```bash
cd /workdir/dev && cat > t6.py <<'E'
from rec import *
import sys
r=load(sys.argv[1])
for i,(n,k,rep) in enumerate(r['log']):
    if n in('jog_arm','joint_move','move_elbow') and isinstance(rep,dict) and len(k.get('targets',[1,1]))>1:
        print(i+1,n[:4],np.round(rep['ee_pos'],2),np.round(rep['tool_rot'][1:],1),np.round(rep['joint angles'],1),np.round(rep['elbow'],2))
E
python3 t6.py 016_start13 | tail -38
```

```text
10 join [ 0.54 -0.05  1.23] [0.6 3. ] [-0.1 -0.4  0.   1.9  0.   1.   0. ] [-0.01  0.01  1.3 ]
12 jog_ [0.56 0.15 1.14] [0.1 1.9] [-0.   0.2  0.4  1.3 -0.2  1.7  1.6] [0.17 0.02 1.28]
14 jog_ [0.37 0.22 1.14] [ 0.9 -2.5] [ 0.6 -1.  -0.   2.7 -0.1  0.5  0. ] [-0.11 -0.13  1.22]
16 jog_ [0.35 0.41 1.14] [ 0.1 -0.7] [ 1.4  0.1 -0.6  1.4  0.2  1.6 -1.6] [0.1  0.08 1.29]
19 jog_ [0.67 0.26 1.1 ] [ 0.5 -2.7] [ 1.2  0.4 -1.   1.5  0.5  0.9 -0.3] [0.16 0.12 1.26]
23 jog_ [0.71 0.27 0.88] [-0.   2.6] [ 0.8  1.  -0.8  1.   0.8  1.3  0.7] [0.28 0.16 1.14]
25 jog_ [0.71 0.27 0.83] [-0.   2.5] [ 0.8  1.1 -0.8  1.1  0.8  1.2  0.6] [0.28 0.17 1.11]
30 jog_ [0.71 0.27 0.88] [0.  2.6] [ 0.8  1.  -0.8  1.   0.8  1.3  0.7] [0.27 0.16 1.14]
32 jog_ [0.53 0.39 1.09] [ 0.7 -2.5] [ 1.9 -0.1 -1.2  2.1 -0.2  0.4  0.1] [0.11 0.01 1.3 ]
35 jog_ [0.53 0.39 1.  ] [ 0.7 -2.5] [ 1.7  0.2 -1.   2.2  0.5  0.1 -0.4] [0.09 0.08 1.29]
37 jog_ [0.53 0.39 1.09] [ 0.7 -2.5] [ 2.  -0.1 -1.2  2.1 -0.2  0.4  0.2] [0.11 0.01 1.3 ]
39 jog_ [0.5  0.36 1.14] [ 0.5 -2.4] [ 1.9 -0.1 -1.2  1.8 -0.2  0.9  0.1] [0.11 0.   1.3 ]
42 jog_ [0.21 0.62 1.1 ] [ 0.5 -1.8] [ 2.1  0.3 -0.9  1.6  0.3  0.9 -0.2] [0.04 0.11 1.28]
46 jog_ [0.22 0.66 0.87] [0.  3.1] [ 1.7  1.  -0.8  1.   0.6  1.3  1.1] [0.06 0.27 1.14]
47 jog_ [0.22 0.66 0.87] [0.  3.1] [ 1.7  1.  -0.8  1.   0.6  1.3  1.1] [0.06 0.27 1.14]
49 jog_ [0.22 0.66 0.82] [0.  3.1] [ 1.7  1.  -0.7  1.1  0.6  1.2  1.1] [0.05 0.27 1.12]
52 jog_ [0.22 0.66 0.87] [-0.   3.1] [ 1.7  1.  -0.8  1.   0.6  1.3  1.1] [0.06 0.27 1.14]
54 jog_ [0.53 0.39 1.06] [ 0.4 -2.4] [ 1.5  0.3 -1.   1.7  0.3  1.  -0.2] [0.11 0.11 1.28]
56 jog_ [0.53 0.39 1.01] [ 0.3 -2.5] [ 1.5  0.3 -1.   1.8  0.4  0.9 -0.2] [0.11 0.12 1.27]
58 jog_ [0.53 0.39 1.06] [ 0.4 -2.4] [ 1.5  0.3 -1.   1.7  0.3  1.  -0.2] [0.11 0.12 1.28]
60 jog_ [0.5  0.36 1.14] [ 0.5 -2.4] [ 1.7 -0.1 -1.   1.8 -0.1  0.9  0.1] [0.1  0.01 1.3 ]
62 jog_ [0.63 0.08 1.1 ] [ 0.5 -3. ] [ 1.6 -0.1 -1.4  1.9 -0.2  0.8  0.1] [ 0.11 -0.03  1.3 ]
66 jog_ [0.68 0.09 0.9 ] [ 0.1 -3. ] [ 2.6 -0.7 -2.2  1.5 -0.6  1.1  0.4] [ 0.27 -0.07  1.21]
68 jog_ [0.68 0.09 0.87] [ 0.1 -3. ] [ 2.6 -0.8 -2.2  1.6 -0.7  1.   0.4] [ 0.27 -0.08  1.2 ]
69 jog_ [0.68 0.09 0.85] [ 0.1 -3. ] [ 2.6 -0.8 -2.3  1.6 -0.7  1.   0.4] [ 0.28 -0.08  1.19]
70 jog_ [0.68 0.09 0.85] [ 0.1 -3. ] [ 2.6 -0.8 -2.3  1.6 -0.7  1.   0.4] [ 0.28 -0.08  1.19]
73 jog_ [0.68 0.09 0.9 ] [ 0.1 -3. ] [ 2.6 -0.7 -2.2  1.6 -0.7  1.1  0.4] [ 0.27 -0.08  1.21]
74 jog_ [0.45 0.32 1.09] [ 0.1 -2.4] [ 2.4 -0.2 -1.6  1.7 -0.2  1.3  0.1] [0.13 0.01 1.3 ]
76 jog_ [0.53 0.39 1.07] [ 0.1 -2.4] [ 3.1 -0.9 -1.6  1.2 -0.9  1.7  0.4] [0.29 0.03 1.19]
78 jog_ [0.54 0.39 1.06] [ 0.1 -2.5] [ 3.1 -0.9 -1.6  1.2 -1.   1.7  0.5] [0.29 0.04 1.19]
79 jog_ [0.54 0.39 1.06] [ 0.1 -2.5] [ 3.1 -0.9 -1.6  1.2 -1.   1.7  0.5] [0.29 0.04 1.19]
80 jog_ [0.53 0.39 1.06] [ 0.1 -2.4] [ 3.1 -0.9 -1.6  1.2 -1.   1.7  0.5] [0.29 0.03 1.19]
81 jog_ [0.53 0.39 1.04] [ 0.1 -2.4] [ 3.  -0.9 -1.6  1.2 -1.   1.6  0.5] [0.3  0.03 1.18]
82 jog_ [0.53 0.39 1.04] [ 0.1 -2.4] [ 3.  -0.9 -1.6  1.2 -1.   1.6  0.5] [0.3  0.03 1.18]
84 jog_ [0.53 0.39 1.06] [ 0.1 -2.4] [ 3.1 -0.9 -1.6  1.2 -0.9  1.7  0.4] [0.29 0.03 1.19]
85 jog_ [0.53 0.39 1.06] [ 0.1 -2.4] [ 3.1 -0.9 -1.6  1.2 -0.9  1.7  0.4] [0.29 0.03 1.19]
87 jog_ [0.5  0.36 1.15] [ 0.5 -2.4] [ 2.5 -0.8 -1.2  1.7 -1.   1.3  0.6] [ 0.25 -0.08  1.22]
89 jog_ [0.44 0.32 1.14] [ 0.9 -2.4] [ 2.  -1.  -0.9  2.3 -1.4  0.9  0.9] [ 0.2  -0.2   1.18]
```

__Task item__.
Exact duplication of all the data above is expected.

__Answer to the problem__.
```bash
cd /workdir/dev && cat > t6.py <<'E'
from rec import *
import sys
r=load(sys.argv[1])
for i,(n,k,rep) in enumerate(r['log']):
    if n in('jog_arm','joint_move','move_elbow') and isinstance(rep,dict) and len(k.get('targets',[1,1]))>1:
        print(i+1,n[:4],np.round(rep['ee_pos'],2),np.round(rep['tool_rot'][1:],1),np.round(rep['joint angles'],1),np.round(rep['elbow'],2))
E
python3 t6.py 016_start13 | tail -38
```

```text
10 join [ 0.54 -0.05  1.23] [0.6 3. ] [-0.1 -0.4  0.   1.9  0.   1.   0. ] [-0.01  0.01  1.3 ]
12 jog_ [0.56 0.15 1.14] [0.1 1.9] [-0.   0.2  0.4  1.3 -0.2  1.7  1.6] [0.17 0.02 1.28]
14 jog_ [0.37 0.22 1.14] [ 0.9 -2.5] [ 0.6 -1.  -0.   2.7 -0.1  0.5  0. ] [-0.11 -0.13  1.22]
16 jog_ [0.35 0.41 1.14] [ 0.1 -0.7] [ 1.4  0.1 -0.6  1.4  0.2  1.6 -1.6] [0.1  0.08 1.29]
19 jog_ [0.67 0.26 1.1 ] [ 0.5 -2.7] [ 1.2  0.4 -1.   1.5  0.5  0.9 -0.3] [0.16 0.12 1.26]
23 jog_ [0.71 0.27 0.88] [-0.   2.6] [ 0.8  1.  -0.8  1.   0.8  1.3  0.7] [0.28 0.16 1.14]
25 jog_ [0.71 0.27 0.83] [-0.   2.5] [ 0.8  1.1 -0.8  1.1  0.8  1.2  0.6] [0.28 0.17 1.11]
30 jog_ [0.71 0.27 0.88] [0.  2.6] [ 0.8  1.  -0.8  1.   0.8  1.3  0.7] [0.27 0.16 1.14]
32 jog_ [0.53 0.39 1.09] [ 0.7 -2.5] [ 1.9 -0.1 -1.2  2.1 -0.2  0.4  0.1] [0.11 0.01 1.3 ]
35 jog_ [0.53 0.39 1.  ] [ 0.7 -2.5] [ 1.7  0.2 -1.   2.2  0.5  0.1 -0.4] [0.09 0.08 1.29]
37 jog_ [0.53 0.39 1.09] [ 0.7 -2.5] [ 2.  -0.1 -1.2  2.1 -0.2  0.4  0.2] [0.11 0.01 1.3 ]
39 jog_ [0.5  0.36 1.14] [ 0.5 -2.4] [ 1.9 -0.1 -1.2  1.8 -0.2  0.9  0.1] [0.11 0.   1.3 ]
42 jog_ [0.21 0.62 1.1 ] [ 0.5 -1.8] [ 2.1  0.3 -0.9  1.6  0.3  0.9 -0.2] [0.04 0.11 1.28]
46 jog_ [0.22 0.66 0.87] [0.  3.1] [ 1.7  1.  -0.8  1.   0.6  1.3  1.1] [0.06 0.27 1.14]
47 jog_ [0.22 0.66 0.87] [0.  3.1] [ 1.7  1.  -0.8  1.   0.6  1.3  1.1] [0.06 0.27 1.14]
49 jog_ [0.22 0.66 0.82] [0.  3.1] [ 1.7  1.  -0.7  1.1  0.6  1.2  1.1] [0.05 0.27 1.12]
52 jog_ [0.22 0.66 0.87] [-0.   3.1] [ 1.7  1.  -0.8  1.   0.6  1.3  1.1] [0.06 0.27 1.14]
54 jog_ [0.53 0.39 1.06] [ 0.4 -2.4] [ 1.5  0.3 -1.   1.7  0.3  1.  -0.2] [0.11 0.11 1.28]
56 jog_ [0.53 0.39 1.01] [ 0.3 -2.5] [ 1.5  0.3 -1.   1.8  0.4  0.9 -0.2] [0.11 0.12 1.27]
58 jog_ [0.53 0.39 1.06] [ 0.4 -2.4] [ 1.5  0.3 -1.   1.7  0.3  1.  -0.2] [0.11 0.12 1.28]
60 jog_ [0.5  0.36 1.14] [ 0.5 -2.4] [ 1.7 -0.1 -1.   1.8 -0.1  0.9  0.1] [0.1  0.01 1.3 ]
62 jog_ [0.63 0.08 1.1 ] [ 0.5 -3. ] [ 1.6 -0.1 -1.4  1.9 -0.2  0.8  0.1] [ 0.11 -0.03  1.3 ]
66 jog_ [0.68 0.09 0.9 ] [ 0.1 -3. ] [ 2.6 -0.7 -2.2  1.5 -0.6  1.1  0.4] [ 0.27 -0.07  1.21]
68 jog_ [0.68 0.09 0.87] [ 0.1 -3. ] [ 2.6 -0.8 -2.2  1.6 -0.7  1.   0.4] [ 0.27 -0.08  1.2 ]
69 jog_ [0.68 0.09 0.85] [ 0.1 -3. ] [ 2.6 -0.8 -2.3  1.6 -0.7  1.   0.4] [ 0.28 -0.08  1.19]
70 jog_ [0.68 0.09 0.85] [ 0.1 -3. ] [ 2.6 -0.8 -2.3  1.6 -0.7  1.   0.4] [ 0.28 -0.08  1.19]
73 jog_ [0.68 0.09 0.9 ] [ 0.1 -3. ] [ 2.6 -0.7 -2.2  1.6 -0.7  1.1  0.4] [ 0.27 -0.08  1.21]
74 jog_ [0.45 0.32 1.09] [ 0.1 -2.4] [ 2.4 -0.2 -1.6  1.7 -0.2  1.3  0.1] [0.13 0.01 1.3 ]
76 jog_ [0.53 0.39 1.07] [ 0.1 -2.4] [ 3.1 -0.9 -1.6  1.2 -0.9  1.7  0.4] [0.29 0.03 1.19]
78 jog_ [0.54 0.39 1.06] [ 0.1 -2.5] [ 3.1 -0.9 -1.6  1.2 -1.   1.7  0.5] [0.29 0.04 1.19]
79 jog_ [0.54 0.39 1.06] [ 0.1 -2.5] [ 3.1 -0.9 -1.6  1.2 -1.   1.7  0.5] [0.29 0.04 1.19]
80 jog_ [0.53 0.39 1.06] [ 0.1 -2.4] [ 3.1 -0.9 -1.6  1.2 -1.   1.7  0.5] [0.29 0.03 1.19]
81 jog_ [0.53 0.39 1.04] [ 0.1 -2.4] [ 3.  -0.9 -1.6  1.2 -1.   1.6  0.5] [0.3  0.03 1.18]
82 jog_ [0.53 0.39 1.04] [ 0.1 -2.4] [ 3.  -0.9 -1.6  1.2 -1.   1.6  0.5] [0.3  0.03 1.18]
84 jog_ [0.53 0.39 1.06] [ 0.1 -2.4] [ 3.1 -0.9 -1.6  1.2 -0.9  1.7  0.4] [0.29 0.03 1.19]
85 jog_ [0.53 0.39 1.06] [ 0.1 -2.4] [ 3.1 -0.9 -1.6  1.2 -0.9  1.7  0.4] [0.29 0.03 1.19]
87 jog_ [0.5  0.36 1.15] [ 0.5 -2.4] [ 2.5 -0.8 -1.2  1.7 -1.   1.3  0.6] [ 0.25 -0.08  1.22]
89 jog_ [0.44 0.32 1.14] [ 0.9 -2.4] [ 2.  -1.  -0.9  2.3 -1.4  0.9  0.9] [ 0.2  -0.2   1.18]
```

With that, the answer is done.